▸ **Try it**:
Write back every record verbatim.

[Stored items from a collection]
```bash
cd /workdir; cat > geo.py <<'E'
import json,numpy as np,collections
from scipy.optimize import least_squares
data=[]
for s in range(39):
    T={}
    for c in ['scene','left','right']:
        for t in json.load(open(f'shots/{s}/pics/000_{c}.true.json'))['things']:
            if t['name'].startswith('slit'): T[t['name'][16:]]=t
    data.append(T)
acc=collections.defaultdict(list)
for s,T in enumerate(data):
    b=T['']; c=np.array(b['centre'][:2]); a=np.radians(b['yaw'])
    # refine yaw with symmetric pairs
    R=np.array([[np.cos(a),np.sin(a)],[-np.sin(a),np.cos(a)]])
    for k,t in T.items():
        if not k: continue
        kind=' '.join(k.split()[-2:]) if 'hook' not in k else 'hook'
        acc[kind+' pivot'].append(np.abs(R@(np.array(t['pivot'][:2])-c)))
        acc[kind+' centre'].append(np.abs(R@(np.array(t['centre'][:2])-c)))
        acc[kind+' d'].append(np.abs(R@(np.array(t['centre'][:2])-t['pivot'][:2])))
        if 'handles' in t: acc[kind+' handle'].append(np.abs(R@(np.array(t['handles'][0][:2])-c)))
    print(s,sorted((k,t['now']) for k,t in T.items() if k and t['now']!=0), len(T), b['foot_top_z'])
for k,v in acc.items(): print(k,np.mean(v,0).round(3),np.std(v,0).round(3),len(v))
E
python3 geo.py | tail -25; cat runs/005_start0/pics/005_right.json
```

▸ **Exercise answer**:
```bash
cd /workdir; cat > geo.py <<'E'
import json,numpy as np,collections
from scipy.optimize import least_squares
data=[]
for s in range(39):
    T={}
    for c in ['scene','left','right']:
        for t in json.load(open(f'shots/{s}/pics/000_{c}.true.json'))['things']:
            if t['name'].startswith('slit'): T[t['name'][16:]]=t
    data.append(T)
acc=collections.defaultdict(list)
for s,T in enumerate(data):
    b=T['']; c=np.array(b['centre'][:2]); a=np.radians(b['yaw'])
    # refine yaw with symmetric pairs
    R=np.array([[np.cos(a),np.sin(a)],[-np.sin(a),np.cos(a)]])
    for k,t in T.items():
        if not k: continue
        kind=' '.join(k.split()[-2:]) if 'hook' not in k else 'hook'
        acc[kind+' pivot'].append(np.abs(R@(np.array(t['pivot'][:2])-c)))
        acc[kind+' centre'].append(np.abs(R@(np.array(t['centre'][:2])-c)))
        acc[kind+' d'].append(np.abs(R@(np.array(t['centre'][:2])-t['pivot'][:2])))
        if 'handles' in t: acc[kind+' handle'].append(np.abs(R@(np.array(t['handles'][0][:2])-c)))
    print(s,sorted((k,t['now']) for k,t in T.items() if k and t['now']!=0), len(T), b['foot_top_z'])
for k,v in acc.items(): print(k,np.mean(v,0).round(3),np.std(v,0).round(3),len(v))
E
python3 geo.py | tail -25; cat runs/005_start0/pics/005_right.json
```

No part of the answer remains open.